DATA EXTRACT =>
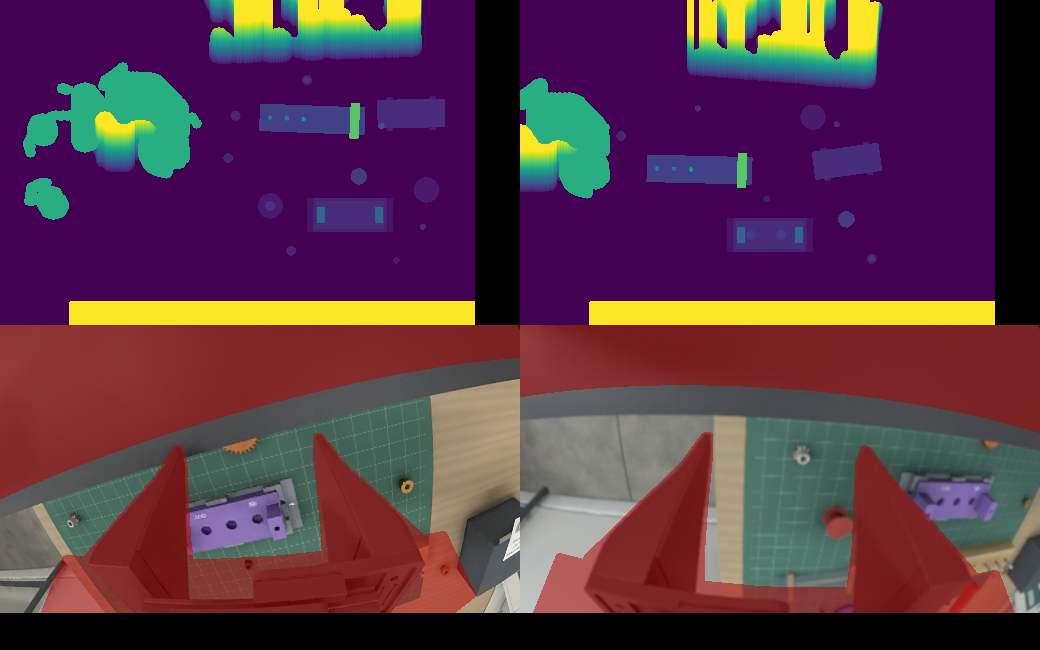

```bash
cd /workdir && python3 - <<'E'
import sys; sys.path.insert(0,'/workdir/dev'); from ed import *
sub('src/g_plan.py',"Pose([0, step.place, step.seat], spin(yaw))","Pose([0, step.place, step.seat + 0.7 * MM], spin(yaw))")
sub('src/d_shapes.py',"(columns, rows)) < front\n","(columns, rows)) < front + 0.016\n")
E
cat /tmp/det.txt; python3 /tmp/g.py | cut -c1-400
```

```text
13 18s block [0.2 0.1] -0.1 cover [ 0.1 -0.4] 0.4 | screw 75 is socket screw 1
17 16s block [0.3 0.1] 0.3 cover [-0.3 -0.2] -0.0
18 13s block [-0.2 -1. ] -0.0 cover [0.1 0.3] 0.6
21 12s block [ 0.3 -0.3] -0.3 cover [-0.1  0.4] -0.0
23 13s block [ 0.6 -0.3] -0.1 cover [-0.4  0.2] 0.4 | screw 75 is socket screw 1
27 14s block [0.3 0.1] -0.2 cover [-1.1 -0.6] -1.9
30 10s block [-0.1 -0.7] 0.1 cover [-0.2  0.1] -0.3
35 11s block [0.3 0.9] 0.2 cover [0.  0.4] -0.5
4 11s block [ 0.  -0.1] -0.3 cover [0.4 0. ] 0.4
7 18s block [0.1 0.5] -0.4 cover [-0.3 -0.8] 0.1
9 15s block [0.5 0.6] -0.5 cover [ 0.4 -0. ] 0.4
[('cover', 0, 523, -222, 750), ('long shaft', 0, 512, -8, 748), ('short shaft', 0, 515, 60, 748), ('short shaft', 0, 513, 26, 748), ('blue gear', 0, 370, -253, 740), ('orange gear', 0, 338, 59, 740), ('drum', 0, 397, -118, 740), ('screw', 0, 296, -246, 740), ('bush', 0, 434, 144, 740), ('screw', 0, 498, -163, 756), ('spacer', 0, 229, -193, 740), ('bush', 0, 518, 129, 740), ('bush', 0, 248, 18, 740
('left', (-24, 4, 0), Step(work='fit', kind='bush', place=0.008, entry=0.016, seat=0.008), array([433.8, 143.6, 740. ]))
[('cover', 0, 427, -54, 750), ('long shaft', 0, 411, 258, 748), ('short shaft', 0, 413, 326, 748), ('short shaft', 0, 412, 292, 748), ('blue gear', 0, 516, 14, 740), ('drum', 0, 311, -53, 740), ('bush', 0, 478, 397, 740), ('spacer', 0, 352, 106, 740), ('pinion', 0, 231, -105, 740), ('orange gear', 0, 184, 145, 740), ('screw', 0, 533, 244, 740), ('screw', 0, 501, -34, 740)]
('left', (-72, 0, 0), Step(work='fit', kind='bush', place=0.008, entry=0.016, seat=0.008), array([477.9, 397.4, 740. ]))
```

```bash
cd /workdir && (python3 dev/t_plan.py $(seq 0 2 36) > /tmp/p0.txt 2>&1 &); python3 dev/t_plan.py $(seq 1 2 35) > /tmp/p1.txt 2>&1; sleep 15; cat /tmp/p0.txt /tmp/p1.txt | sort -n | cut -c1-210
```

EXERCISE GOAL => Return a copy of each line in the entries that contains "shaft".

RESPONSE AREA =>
[('cover', 0, 523, -222, 750), ('long shaft', 0, 512, -8, 748), ('short shaft', 0, 515, 60, 748), ('short shaft', 0, 513, 26, 748), ('blue gear', 0, 370, -253, 740), ('orange gear', 0, 338, 59, 740), ('drum', 0, 397, -118, 740), ('screw', 0, 296, -246, 740), ('bush', 0, 434, 144, 740), ('screw', 0, 498, -163, 756), ('spacer', 0, 229, -193, 740), ('bush', 0, 518, 129, 740), ('bush', 0, 248, 18, 740
[('cover', 0, 427, -54, 750), ('long shaft', 0, 411, 258, 748), ('short shaft', 0, 413, 326, 748), ('short shaft', 0, 412, 292, 748), ('blue gear', 0, 516, 14, 740), ('drum', 0, 311, -53, 740), ('bush', 0, 478, 397, 740), ('spacer', 0, 352, 106, 740), ('pinion', 0, 231, -105, 740), ('orange gear', 0, 184, 145, 740), ('screw', 0, 533, 244, 740), ('screw', 0, 501, -34, 740)]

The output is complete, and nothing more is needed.